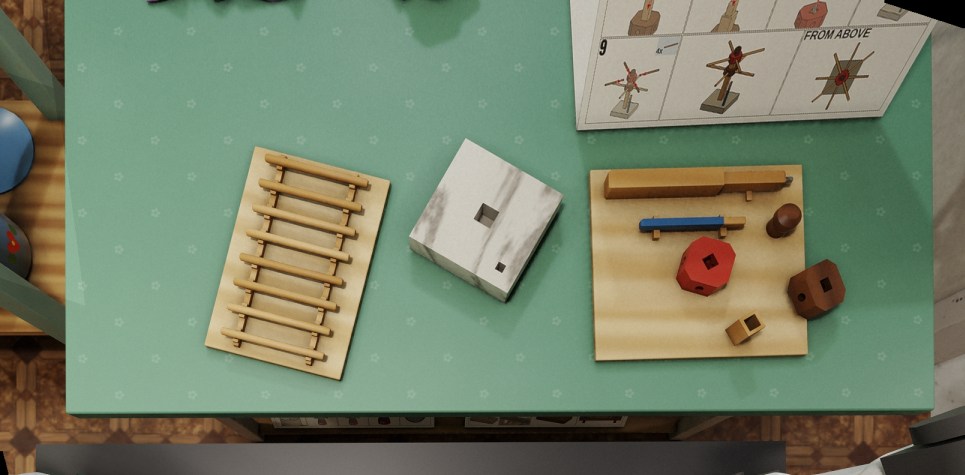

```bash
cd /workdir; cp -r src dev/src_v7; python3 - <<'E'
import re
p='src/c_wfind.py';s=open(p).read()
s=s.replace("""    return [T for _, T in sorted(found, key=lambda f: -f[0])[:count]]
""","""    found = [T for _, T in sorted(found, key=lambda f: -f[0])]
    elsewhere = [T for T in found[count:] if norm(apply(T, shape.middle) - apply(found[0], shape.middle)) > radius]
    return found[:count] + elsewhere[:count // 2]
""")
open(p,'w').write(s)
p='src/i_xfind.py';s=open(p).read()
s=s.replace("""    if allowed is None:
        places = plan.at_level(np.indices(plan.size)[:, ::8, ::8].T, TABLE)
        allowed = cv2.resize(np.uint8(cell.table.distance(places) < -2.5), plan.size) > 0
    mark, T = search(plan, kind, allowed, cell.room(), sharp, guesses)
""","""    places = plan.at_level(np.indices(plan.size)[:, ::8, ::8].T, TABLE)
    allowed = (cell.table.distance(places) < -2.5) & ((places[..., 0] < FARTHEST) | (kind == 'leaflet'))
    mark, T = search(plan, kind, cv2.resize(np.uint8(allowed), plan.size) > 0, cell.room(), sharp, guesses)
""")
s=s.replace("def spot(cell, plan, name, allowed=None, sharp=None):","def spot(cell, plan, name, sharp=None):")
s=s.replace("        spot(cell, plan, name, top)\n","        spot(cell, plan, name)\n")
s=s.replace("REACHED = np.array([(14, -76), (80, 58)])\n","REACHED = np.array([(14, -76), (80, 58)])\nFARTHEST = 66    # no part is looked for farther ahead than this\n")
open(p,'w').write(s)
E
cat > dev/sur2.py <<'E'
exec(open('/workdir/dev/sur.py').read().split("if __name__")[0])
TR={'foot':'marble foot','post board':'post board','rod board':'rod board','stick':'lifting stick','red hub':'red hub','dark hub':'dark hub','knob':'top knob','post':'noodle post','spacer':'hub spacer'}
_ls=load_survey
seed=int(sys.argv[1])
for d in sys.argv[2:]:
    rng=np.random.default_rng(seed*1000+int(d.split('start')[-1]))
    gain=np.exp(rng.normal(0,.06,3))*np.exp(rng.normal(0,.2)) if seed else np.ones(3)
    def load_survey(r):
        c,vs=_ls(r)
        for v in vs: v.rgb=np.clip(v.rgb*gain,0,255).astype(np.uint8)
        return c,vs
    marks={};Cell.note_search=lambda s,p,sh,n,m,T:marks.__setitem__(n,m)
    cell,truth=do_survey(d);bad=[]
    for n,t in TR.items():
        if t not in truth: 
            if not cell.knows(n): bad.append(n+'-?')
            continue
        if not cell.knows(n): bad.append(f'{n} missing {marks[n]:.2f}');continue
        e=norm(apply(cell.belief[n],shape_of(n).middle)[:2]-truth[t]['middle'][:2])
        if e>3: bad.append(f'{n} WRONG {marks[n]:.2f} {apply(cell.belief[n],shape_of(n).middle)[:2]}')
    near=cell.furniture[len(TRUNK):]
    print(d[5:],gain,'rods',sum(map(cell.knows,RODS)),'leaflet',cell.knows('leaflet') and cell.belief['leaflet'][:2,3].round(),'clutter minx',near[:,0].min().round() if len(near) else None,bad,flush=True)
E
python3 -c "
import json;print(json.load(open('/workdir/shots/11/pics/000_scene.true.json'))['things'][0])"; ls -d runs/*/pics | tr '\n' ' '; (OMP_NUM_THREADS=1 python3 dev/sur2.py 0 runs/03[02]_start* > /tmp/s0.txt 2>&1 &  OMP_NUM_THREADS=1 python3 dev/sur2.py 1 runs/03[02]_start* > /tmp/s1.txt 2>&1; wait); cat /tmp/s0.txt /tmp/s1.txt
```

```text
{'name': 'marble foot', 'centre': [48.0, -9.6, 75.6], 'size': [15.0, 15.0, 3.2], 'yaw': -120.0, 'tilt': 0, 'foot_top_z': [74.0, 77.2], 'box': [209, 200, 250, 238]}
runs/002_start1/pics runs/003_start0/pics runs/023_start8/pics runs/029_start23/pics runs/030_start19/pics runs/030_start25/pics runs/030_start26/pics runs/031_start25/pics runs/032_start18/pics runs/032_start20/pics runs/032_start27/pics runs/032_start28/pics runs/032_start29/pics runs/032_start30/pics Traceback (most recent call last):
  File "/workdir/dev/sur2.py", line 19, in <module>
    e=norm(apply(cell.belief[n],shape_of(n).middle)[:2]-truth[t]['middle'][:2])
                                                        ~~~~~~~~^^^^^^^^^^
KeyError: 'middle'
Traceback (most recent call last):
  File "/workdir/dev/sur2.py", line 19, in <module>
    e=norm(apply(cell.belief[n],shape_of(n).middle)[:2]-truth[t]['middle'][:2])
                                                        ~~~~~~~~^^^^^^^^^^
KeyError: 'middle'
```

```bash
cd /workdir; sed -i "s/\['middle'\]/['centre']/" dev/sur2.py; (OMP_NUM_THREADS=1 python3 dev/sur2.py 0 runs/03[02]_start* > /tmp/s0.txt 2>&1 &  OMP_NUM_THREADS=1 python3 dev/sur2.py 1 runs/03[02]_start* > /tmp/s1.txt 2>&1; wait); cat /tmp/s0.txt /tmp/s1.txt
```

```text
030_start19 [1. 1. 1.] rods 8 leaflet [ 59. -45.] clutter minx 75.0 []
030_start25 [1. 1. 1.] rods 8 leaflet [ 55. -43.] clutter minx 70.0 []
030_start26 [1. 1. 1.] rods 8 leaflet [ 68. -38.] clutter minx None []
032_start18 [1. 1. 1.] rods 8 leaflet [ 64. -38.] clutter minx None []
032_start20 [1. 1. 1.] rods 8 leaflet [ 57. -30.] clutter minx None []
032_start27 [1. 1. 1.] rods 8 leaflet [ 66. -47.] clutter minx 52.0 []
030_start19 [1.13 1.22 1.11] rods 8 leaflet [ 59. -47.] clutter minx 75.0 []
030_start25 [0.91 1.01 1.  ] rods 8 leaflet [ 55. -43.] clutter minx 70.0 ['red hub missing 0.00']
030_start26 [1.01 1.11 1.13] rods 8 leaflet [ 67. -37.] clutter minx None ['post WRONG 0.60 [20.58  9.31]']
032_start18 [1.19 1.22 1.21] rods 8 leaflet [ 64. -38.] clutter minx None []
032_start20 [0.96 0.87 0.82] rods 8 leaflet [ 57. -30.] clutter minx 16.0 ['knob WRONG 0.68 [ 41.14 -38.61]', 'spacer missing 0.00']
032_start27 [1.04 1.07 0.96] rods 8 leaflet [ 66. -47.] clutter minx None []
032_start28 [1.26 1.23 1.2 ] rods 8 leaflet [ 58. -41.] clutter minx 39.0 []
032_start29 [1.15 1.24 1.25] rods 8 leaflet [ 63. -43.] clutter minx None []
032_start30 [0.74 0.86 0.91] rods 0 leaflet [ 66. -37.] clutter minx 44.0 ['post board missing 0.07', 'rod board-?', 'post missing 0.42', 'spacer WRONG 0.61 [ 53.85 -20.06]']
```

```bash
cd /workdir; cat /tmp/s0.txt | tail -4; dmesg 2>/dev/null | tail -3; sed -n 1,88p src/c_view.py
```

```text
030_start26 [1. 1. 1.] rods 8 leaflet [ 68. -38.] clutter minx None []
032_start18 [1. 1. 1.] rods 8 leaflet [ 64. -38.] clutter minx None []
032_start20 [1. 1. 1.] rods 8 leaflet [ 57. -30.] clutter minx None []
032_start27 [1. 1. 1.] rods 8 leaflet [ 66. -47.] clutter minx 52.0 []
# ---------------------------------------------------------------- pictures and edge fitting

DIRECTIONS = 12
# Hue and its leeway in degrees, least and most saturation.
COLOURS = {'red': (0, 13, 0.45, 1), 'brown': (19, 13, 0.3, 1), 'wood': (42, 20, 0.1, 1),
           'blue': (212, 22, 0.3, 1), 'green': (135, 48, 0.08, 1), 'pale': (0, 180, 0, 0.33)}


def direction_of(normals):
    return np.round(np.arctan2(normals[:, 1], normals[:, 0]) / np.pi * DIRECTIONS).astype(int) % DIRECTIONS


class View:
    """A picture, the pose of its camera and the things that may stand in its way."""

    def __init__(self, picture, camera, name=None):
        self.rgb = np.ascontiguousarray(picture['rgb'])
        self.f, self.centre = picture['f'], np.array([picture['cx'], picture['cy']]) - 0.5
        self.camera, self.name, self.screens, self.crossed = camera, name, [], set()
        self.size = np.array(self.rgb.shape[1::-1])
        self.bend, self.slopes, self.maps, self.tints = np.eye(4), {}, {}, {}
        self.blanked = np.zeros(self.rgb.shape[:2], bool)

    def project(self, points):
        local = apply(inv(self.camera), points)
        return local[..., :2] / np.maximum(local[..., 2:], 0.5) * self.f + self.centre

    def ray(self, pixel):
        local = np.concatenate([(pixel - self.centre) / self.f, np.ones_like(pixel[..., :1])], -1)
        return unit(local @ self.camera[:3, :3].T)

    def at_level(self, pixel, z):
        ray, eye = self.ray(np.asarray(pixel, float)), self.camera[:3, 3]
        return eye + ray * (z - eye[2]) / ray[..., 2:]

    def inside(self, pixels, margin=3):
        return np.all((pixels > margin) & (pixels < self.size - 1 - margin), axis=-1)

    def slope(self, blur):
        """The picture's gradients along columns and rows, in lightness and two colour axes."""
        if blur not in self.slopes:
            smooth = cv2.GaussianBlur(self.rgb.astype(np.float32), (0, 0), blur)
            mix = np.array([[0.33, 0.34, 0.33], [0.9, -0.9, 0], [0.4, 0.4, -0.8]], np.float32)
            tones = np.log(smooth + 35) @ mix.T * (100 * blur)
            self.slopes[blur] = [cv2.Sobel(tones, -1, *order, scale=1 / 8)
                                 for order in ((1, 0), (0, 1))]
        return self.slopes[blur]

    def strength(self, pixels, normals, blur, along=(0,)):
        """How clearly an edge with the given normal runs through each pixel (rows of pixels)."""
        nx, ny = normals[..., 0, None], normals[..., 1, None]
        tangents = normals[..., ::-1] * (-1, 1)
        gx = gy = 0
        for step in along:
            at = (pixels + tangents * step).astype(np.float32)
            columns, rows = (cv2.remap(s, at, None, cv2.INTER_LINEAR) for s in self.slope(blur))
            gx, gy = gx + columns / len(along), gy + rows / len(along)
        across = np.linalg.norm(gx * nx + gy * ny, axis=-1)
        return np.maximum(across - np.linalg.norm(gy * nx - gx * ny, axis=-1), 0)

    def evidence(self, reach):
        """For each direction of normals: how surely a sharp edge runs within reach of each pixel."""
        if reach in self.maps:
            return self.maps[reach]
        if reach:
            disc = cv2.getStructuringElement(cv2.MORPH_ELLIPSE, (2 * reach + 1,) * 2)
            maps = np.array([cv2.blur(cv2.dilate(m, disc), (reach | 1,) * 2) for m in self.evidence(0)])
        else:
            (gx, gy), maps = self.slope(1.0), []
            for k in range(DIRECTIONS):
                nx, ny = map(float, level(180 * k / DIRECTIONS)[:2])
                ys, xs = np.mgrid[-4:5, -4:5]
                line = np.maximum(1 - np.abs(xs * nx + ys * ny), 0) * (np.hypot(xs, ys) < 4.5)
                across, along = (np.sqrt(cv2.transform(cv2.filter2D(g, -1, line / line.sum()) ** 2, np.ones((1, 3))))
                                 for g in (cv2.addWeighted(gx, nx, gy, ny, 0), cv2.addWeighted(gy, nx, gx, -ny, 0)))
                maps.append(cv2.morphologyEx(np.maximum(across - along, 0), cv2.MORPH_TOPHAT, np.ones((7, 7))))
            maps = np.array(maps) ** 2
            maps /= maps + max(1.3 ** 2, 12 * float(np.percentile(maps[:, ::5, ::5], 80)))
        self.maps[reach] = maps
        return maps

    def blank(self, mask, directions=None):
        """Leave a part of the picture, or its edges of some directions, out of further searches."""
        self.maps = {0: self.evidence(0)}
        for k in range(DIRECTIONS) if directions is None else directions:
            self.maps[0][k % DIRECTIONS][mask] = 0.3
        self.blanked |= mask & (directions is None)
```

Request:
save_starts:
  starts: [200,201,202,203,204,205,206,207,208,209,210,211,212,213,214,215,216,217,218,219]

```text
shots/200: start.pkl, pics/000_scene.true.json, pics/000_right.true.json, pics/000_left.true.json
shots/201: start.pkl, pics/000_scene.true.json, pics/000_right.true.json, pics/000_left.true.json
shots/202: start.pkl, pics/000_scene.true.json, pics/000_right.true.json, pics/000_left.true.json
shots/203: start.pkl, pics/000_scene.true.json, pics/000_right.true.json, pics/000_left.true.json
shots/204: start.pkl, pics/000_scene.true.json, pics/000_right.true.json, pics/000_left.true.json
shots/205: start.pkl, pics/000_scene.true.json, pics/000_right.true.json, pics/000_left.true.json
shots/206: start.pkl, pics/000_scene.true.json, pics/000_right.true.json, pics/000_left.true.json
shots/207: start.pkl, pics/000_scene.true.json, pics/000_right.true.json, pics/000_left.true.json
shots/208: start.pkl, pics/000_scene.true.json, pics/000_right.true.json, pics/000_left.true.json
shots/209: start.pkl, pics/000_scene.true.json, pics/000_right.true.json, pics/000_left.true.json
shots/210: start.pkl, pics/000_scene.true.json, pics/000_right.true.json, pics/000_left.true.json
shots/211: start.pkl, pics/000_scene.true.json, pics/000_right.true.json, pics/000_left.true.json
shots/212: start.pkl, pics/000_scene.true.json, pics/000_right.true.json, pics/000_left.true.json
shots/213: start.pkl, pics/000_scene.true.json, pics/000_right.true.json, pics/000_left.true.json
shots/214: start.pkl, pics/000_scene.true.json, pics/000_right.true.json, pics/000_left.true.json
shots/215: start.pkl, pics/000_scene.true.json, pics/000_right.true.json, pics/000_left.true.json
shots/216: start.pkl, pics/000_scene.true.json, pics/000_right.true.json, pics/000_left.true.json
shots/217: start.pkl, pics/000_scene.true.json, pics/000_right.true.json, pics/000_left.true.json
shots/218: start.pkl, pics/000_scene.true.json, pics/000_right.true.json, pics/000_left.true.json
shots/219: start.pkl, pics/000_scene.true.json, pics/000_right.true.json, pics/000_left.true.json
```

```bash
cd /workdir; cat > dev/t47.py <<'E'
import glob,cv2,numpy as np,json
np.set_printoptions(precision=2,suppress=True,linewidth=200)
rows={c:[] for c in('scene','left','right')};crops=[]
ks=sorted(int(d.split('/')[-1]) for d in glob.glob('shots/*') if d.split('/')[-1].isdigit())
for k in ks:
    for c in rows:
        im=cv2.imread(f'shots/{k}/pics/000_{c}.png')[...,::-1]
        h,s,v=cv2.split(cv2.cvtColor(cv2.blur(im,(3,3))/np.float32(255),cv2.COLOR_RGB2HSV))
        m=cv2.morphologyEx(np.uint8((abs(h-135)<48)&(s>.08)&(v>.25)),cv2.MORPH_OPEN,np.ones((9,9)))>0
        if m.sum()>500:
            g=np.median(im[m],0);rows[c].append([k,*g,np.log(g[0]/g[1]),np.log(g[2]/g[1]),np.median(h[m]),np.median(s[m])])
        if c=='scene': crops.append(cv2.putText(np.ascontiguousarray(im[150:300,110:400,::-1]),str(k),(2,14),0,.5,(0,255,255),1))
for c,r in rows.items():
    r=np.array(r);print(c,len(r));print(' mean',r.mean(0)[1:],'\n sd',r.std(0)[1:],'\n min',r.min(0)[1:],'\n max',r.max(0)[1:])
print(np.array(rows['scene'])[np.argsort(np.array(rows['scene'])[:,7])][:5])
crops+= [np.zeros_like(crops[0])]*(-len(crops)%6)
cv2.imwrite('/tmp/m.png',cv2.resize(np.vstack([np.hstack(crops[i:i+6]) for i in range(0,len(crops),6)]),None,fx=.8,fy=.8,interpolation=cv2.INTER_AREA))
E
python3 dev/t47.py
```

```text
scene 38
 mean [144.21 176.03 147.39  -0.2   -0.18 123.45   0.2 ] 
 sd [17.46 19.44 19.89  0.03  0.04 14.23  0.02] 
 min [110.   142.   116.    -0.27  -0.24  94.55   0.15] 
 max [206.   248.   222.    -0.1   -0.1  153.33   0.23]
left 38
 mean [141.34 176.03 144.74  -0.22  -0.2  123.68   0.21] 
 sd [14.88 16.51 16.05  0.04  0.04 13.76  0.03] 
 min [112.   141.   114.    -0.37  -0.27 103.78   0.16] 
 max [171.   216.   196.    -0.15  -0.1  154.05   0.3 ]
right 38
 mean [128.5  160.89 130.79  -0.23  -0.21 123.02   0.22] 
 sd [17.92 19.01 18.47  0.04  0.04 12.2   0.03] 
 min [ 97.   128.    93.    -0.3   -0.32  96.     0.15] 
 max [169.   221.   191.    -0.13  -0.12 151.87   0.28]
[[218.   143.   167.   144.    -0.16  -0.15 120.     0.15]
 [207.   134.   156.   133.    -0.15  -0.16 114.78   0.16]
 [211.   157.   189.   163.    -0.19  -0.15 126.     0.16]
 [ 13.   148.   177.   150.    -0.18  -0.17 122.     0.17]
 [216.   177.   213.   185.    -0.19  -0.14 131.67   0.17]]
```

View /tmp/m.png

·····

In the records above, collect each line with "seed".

seed=int(sys.argv[1])
    rng=np.random.default_rng(seed*1000+int(d.split('start')[-1]))
    gain=np.exp(rng.normal(0,.06,3))*np.exp(rng.normal(0,.2)) if seed else np.ones(3)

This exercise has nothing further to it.